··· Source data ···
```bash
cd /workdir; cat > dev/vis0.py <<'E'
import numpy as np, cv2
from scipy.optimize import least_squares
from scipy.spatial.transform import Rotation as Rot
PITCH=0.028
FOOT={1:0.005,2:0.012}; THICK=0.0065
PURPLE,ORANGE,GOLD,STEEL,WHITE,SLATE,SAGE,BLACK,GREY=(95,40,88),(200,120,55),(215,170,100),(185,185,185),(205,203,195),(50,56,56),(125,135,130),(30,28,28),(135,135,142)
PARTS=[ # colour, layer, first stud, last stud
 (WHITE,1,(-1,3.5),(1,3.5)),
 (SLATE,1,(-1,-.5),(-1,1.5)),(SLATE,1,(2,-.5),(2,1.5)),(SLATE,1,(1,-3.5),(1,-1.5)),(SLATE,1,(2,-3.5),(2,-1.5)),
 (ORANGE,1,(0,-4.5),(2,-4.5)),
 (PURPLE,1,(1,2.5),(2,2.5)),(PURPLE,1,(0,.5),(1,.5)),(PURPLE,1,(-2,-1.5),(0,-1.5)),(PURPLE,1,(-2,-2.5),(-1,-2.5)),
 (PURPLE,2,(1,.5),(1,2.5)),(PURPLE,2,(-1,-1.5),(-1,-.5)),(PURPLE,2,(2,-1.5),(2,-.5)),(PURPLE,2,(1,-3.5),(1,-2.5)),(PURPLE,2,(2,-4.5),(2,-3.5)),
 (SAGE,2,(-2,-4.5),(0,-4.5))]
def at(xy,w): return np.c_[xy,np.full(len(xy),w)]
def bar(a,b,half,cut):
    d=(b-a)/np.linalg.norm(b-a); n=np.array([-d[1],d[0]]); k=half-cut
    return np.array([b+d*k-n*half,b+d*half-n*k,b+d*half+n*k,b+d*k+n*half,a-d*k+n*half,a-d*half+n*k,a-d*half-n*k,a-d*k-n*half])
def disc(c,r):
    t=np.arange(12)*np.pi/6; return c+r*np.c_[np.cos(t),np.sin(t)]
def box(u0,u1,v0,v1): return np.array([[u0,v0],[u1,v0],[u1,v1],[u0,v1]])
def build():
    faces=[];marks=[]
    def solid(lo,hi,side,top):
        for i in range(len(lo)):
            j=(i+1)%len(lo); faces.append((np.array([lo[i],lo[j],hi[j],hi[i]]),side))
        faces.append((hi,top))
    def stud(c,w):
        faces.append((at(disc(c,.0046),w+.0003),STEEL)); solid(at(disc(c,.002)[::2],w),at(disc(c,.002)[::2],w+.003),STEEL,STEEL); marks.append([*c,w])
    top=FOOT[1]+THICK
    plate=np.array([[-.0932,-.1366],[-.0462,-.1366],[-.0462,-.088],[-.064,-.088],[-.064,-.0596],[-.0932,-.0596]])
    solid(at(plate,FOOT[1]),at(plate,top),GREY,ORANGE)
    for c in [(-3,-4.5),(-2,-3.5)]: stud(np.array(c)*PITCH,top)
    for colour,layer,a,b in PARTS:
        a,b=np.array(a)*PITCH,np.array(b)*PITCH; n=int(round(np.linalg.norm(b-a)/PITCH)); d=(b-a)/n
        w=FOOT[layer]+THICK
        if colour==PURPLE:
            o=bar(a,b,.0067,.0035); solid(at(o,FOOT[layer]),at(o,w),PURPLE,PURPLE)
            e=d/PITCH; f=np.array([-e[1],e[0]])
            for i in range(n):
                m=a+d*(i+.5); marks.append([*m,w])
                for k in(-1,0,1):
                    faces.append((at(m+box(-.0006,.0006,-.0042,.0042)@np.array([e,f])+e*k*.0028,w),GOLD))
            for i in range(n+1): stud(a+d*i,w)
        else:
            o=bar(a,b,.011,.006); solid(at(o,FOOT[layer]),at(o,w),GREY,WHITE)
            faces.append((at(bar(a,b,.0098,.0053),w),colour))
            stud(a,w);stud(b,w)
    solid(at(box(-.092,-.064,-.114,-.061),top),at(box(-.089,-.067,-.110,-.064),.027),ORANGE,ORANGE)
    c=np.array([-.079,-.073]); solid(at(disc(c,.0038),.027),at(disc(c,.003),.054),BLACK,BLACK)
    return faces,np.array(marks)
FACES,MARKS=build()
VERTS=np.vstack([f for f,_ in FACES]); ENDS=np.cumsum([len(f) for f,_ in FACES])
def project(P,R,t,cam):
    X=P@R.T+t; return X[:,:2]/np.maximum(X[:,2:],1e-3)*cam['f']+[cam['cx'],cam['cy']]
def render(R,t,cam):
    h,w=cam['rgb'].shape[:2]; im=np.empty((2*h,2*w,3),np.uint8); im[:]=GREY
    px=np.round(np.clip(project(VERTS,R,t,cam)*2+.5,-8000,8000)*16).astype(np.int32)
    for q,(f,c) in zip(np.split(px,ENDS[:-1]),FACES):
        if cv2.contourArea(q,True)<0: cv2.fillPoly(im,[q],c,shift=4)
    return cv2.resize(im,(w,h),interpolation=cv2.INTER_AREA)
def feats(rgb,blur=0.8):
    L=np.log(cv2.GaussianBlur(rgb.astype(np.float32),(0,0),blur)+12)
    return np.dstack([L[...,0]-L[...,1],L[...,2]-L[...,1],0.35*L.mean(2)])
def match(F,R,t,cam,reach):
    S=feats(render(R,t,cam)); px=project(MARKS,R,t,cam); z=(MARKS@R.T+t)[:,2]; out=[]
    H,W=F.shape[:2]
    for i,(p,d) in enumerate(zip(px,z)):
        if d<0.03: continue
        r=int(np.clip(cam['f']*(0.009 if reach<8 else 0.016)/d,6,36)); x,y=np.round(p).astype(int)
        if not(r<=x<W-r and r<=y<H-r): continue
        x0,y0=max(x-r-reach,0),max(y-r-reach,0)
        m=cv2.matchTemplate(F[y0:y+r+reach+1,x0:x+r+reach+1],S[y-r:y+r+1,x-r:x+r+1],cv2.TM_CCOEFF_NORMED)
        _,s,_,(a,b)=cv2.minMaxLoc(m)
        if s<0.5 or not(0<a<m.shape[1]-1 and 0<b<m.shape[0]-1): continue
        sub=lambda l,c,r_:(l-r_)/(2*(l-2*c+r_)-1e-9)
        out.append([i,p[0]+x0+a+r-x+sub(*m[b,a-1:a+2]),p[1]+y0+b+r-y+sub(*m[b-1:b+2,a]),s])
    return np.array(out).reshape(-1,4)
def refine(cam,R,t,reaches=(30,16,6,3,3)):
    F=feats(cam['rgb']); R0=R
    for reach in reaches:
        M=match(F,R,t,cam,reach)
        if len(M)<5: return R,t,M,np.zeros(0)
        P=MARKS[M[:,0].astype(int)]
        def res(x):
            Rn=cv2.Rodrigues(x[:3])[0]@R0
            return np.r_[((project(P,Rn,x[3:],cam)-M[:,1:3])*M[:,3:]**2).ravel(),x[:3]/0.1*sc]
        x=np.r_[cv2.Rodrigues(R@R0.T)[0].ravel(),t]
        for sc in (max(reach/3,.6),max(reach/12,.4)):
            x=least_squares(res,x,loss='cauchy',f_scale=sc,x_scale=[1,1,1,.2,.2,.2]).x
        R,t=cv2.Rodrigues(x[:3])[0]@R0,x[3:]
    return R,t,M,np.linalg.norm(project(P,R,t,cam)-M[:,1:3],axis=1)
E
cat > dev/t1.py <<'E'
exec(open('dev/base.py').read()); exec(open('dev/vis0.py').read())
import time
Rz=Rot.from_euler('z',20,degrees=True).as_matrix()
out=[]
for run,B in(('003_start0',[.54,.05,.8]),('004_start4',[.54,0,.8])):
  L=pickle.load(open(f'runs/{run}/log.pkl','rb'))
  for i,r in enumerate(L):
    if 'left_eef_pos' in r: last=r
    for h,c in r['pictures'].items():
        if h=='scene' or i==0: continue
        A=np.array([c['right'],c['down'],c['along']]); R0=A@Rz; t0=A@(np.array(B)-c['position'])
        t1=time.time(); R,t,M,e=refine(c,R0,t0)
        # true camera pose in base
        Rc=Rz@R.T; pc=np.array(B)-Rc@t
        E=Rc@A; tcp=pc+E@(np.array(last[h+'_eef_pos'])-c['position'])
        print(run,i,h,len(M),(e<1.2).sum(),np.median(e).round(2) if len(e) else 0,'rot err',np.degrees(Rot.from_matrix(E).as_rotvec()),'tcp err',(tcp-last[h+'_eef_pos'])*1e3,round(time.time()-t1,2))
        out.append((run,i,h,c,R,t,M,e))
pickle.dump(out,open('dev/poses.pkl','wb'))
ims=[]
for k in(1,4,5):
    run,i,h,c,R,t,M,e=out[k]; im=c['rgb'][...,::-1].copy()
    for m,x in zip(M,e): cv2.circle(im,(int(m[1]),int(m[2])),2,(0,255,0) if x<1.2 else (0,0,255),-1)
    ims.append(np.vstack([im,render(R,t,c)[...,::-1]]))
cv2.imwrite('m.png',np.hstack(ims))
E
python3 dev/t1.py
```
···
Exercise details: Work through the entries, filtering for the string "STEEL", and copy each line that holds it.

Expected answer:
PURPLE,ORANGE,GOLD,STEEL,WHITE,SLATE,SAGE,BLACK,GREY=(95,40,88),(200,120,55),(215,170,100),(185,185,185),(205,203,195),(50,56,56),(125,135,130),(30,28,28),(135,135,142)
        faces.append((at(disc(c,.0046),w+.0003),STEEL)); solid(at(disc(c,.002)[::2],w),at(disc(c,.002)[::2],w+.003),STEEL,STEEL); marks.append([*c,w])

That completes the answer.